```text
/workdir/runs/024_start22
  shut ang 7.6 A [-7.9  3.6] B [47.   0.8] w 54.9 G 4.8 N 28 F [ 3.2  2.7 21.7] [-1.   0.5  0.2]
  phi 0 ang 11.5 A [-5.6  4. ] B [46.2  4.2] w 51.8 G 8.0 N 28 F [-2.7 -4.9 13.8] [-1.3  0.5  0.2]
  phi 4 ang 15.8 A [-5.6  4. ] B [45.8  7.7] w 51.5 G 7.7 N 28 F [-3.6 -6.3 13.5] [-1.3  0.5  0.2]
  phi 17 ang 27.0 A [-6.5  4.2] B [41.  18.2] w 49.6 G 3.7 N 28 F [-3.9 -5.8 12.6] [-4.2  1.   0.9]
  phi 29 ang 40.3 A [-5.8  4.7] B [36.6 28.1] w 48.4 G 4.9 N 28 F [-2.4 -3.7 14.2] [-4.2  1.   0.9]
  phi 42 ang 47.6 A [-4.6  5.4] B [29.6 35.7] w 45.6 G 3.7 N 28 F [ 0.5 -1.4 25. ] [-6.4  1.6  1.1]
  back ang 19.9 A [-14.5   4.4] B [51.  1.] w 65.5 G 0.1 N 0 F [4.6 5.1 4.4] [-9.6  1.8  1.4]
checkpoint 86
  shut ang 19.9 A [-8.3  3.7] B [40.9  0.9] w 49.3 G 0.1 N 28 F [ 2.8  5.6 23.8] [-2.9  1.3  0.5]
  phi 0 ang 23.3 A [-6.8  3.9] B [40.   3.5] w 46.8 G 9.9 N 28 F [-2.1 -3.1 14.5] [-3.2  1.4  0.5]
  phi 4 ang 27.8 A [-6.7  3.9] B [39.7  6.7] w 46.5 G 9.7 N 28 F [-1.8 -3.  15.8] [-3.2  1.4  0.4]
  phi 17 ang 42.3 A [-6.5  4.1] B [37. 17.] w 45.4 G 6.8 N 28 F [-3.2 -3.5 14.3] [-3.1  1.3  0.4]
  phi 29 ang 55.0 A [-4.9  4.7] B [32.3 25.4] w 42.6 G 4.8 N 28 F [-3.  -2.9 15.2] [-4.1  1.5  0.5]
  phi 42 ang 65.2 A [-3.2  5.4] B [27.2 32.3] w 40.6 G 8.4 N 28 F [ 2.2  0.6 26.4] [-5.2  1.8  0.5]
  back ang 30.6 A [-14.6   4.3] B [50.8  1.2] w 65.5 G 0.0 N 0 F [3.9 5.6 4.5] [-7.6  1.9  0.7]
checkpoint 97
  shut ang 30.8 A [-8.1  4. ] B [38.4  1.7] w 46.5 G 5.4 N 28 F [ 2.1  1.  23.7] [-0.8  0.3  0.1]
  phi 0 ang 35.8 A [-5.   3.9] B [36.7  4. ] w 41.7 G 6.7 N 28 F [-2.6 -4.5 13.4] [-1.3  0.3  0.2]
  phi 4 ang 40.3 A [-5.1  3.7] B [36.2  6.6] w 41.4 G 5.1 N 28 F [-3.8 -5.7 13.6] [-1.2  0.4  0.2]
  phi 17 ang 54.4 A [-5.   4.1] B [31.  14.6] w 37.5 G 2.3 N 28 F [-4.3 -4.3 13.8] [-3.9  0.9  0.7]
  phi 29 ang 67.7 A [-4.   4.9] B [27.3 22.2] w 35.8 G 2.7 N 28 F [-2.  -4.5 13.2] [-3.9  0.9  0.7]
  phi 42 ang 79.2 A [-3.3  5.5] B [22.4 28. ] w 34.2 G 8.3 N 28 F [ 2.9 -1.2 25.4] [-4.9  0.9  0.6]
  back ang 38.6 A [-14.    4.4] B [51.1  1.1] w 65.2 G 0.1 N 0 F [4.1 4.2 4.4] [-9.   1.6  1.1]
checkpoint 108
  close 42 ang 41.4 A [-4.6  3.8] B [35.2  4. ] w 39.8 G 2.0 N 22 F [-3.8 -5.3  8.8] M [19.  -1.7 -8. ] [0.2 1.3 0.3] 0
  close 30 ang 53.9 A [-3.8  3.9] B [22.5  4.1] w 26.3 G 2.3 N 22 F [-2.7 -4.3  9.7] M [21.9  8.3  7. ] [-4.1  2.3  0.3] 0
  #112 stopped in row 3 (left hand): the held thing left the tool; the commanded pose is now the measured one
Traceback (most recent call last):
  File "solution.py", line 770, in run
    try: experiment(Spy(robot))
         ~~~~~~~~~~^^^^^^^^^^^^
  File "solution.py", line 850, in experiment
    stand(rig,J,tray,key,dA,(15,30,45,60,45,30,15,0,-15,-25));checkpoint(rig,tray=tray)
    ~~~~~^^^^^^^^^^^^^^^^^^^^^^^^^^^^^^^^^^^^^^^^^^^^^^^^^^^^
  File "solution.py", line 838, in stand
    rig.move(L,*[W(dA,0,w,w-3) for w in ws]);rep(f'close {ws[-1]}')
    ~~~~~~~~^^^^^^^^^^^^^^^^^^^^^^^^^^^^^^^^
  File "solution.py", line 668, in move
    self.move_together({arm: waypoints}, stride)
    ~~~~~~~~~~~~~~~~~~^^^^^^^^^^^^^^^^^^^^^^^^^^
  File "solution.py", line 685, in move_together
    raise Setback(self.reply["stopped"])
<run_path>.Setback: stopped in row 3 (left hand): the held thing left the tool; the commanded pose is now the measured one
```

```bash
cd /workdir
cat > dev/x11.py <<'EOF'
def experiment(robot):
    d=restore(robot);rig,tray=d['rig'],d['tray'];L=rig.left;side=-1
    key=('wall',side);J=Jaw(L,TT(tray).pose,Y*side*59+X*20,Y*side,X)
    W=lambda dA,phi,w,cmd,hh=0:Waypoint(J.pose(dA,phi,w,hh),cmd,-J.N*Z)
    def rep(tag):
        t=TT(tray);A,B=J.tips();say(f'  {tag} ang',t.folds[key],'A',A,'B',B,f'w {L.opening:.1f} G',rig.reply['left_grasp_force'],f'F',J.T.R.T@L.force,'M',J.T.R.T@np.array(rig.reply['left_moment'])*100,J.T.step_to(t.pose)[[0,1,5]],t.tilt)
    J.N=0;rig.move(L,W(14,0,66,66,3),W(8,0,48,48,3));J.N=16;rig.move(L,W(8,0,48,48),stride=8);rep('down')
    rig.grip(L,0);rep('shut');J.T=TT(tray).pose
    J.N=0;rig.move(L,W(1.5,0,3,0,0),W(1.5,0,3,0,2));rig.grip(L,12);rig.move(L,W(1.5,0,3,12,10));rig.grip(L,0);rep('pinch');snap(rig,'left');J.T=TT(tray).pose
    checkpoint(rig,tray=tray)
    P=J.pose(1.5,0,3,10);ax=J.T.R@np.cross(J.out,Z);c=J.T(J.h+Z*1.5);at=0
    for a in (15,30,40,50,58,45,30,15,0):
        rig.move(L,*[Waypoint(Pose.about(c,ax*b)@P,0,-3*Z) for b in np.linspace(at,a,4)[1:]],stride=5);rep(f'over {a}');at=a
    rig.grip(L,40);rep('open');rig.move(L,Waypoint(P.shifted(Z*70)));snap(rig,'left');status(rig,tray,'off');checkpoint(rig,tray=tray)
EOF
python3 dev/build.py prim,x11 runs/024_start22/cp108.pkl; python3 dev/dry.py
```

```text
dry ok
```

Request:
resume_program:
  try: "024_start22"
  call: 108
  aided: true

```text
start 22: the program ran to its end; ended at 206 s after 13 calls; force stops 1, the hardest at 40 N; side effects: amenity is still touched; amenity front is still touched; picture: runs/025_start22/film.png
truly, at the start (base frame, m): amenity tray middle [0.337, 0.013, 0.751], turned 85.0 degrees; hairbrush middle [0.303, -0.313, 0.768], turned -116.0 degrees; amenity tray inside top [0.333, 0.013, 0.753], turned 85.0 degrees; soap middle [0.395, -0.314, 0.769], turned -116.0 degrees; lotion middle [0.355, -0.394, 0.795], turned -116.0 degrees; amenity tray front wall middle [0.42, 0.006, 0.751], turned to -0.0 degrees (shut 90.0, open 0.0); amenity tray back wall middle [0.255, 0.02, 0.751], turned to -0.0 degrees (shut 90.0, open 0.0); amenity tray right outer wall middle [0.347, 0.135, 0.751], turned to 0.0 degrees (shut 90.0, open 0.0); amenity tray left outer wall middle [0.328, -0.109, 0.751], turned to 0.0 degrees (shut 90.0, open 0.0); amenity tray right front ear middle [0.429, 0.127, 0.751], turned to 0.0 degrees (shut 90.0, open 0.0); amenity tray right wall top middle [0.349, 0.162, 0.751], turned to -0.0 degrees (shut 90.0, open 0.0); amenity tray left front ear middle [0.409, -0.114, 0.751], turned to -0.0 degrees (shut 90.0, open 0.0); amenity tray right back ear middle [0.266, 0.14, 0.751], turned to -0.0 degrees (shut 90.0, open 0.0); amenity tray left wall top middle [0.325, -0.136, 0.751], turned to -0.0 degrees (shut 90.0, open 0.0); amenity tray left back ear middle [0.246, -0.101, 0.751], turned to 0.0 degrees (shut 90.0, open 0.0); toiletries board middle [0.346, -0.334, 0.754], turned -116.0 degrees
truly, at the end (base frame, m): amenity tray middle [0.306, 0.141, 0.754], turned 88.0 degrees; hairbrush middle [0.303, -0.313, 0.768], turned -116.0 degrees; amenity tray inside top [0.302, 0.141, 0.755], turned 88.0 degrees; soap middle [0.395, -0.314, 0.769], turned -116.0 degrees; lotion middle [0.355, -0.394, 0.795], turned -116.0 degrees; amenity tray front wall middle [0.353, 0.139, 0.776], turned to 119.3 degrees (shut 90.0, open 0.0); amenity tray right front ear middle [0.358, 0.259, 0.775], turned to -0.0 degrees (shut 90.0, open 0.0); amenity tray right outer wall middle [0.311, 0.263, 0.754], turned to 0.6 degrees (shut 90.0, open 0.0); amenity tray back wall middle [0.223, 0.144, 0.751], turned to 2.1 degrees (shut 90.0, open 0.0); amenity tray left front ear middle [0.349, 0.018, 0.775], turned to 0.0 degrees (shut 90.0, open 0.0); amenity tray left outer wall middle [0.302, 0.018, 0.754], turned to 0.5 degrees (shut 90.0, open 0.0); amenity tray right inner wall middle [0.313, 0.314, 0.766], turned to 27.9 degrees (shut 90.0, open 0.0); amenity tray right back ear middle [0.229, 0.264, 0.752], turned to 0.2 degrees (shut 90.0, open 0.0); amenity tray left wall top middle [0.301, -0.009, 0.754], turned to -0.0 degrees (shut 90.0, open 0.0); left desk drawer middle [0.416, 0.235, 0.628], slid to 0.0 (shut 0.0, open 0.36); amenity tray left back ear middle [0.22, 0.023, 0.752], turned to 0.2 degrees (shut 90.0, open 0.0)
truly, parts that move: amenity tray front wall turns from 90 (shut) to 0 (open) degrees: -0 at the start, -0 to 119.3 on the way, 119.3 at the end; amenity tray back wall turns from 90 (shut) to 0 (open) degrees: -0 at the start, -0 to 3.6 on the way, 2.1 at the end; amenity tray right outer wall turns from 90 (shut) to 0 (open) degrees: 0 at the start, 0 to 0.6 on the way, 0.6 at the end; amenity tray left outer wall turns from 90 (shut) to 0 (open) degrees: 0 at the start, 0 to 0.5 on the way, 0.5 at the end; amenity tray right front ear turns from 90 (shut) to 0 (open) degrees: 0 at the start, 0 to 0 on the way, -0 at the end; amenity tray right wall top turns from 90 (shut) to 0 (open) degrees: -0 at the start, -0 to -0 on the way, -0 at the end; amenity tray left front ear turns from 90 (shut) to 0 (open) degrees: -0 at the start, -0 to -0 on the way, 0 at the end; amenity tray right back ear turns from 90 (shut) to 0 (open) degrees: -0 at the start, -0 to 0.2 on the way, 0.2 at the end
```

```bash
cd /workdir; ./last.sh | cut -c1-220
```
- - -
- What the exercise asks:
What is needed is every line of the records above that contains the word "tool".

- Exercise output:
  #112 stopped in row 3 (left hand): the held thing left the tool; the commanded pose is now the measured one
<run_path>.Setback: stopped in row 3 (left hand): the held thing left the tool; the commanded pose is now the measured one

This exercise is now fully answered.